The mate-in-n problem of infinite chess is decidable

[bibtex key=BrumleveHamkinsSchlicht2012:TheMateInNProblemOfInfiniteChessIsDecidable]

Infinite chess is chess played on an infinite edgeless chessboard. The familiar chess pieces move about according to their usual chess rules, and each player strives to place the opposing king into checkmate. The mate-in-$n$ problem of infinite chess is the problem of determining whether a designated player can force a win from a given finite position in at most $n$ moves. A naive formulation of this problem leads to assertions of high arithmetic complexity with $2n$ alternating quantifiers—*there is a move for white, such that for every black reply, there is a countermove for white*, and so on. In such a formulation, the problem does not appear to be decidable; and one cannot expect to search an infinitely branching game tree even to finite depth.

Nevertheless, the main theorem of this article, confirming a conjecture of the first author and C. D. A. Evans, establishes that the mate-in-$n$ problem of infinite chess is computably decidable, uniformly in the position and in $n$. Furthermore, there is a computable strategy for optimal play from such mate-in-$n$ positions. The proof proceeds by showing that the mate-in-$n$ problem is expressible in what we call the first-order structure of chess, which we prove (in the relevant fragment) is an automatic structure, whose theory is therefore decidable. Unfortunately, this resolution of the mate-in-$n$ problem does not appear to settle the decidability of the more general winning-position problem, the problem of determining whether a designated player has a winning strategy from a given position, since a position may admit a winning strategy without any bound on the number of moves required. This issue is connected with transfinite game values in infinite chess, and the exact value of the omega one of chess $\omega_1^{\frak{Ch}}$ is not known.

Richard Stanley’s question on mathoverflow: Decidability of chess on infinite board?

15 thoughts on “The mate-in-n problem of infinite chess is decidable

    • Thanks, Sam. You might be interested to hear that we have another paper coming soon, by myself and Cory Evans (US chess master), in which we investigate $\omega_1^{\frak{Ch}}$. In particular, one of the theorems we have is that the in three-dimensional infinite chess, there are positions realizing any countable ordinal game value. So the $\omega_1^{\frak{Ch}}$ of infinite positions in three-dimensional infinite chess is true $\omega_1$. Unfortunately, we can’t fit the positions into two dimensions, although of course we would like to do so.

    • From the Wikipedia article on game theory: “In 1913, Ernst Zermelo published Über eine Anwendung der Mengenlehre auf die Theorie des Schachspiels (On an Application of Set Theory to the Theory of the Game of Chess). It proved that the optimal chess strategy is strictly determined.”
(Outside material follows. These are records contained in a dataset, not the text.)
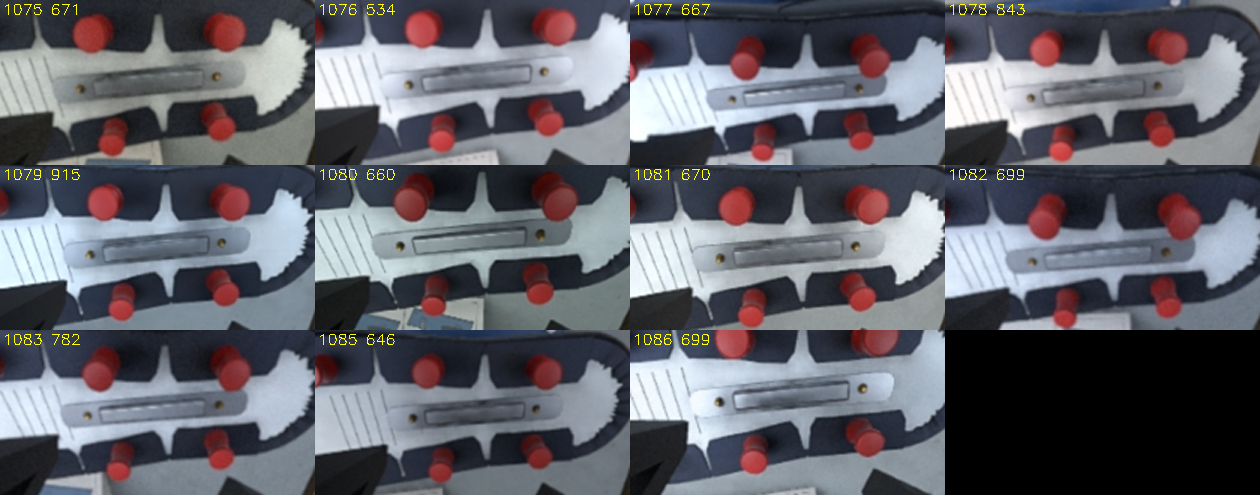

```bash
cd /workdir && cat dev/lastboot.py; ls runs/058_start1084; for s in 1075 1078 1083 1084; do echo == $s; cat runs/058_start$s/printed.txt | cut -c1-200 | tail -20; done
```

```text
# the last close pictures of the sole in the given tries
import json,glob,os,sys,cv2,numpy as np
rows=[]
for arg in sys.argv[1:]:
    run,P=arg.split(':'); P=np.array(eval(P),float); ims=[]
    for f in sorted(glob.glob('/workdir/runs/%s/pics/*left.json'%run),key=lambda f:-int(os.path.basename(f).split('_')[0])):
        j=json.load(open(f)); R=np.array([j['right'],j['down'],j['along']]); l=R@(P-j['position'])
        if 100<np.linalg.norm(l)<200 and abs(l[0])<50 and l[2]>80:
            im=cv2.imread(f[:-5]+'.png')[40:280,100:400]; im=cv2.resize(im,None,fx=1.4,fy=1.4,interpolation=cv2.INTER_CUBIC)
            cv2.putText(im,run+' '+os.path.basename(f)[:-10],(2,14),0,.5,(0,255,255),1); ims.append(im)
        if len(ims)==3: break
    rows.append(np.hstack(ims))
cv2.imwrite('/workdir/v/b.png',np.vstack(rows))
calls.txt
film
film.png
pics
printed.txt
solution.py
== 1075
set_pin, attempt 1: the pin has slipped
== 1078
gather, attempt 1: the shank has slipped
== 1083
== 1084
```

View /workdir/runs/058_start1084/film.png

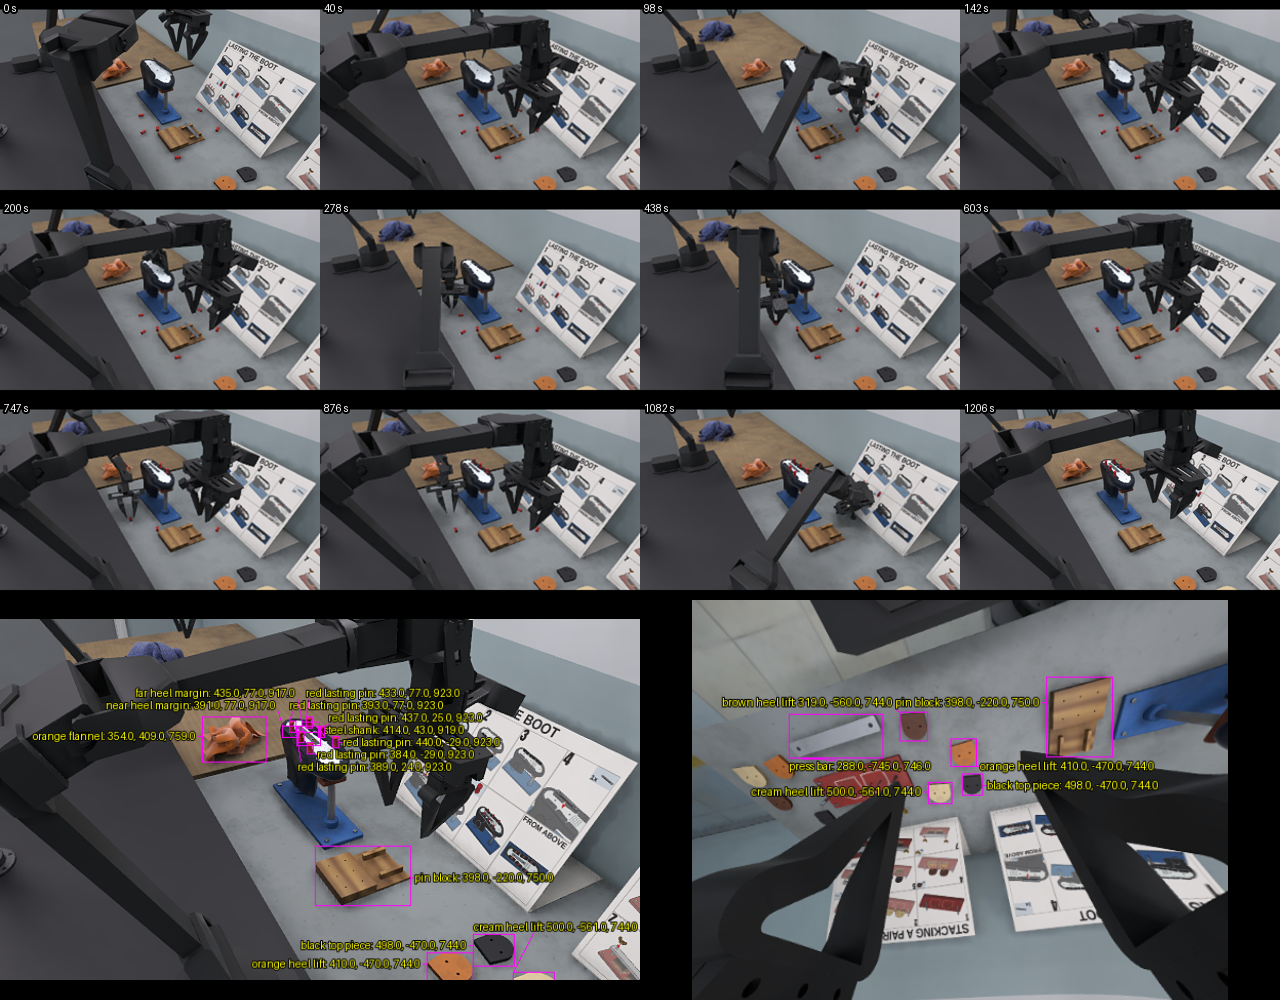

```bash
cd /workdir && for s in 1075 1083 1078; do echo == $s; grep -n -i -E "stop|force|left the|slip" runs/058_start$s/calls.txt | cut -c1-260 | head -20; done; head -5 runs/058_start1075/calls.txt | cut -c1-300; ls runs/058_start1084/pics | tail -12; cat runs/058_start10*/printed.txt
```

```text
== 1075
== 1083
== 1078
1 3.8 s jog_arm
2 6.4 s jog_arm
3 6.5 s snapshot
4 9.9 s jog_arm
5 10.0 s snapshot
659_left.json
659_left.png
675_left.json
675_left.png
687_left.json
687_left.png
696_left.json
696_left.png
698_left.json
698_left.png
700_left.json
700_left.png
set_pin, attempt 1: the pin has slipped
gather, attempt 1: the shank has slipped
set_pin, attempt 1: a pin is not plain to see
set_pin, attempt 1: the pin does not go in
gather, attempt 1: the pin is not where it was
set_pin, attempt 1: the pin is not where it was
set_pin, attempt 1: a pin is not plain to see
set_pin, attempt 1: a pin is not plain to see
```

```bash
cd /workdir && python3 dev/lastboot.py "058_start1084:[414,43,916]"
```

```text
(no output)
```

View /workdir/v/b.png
      • Yes, of course, Zermelo’s theorem. I’ve taken to attributing to Zermelo what I call the “Fundamental theorem of finite games,” namely, the assertion that in every finite two-player game of perfect information, either one of the players has a winning strategy or both players have drawing strategies. Zermelo’s argument nearly establishes this, although he was concerned with games like chess that had only finitely many game states, rather than games that always end in finitely many moves (and these are not quite the same thing). More contemporary proofs establish clopen determinacy and lead directly to the open determinacy result of the Gale-Stewart theorem.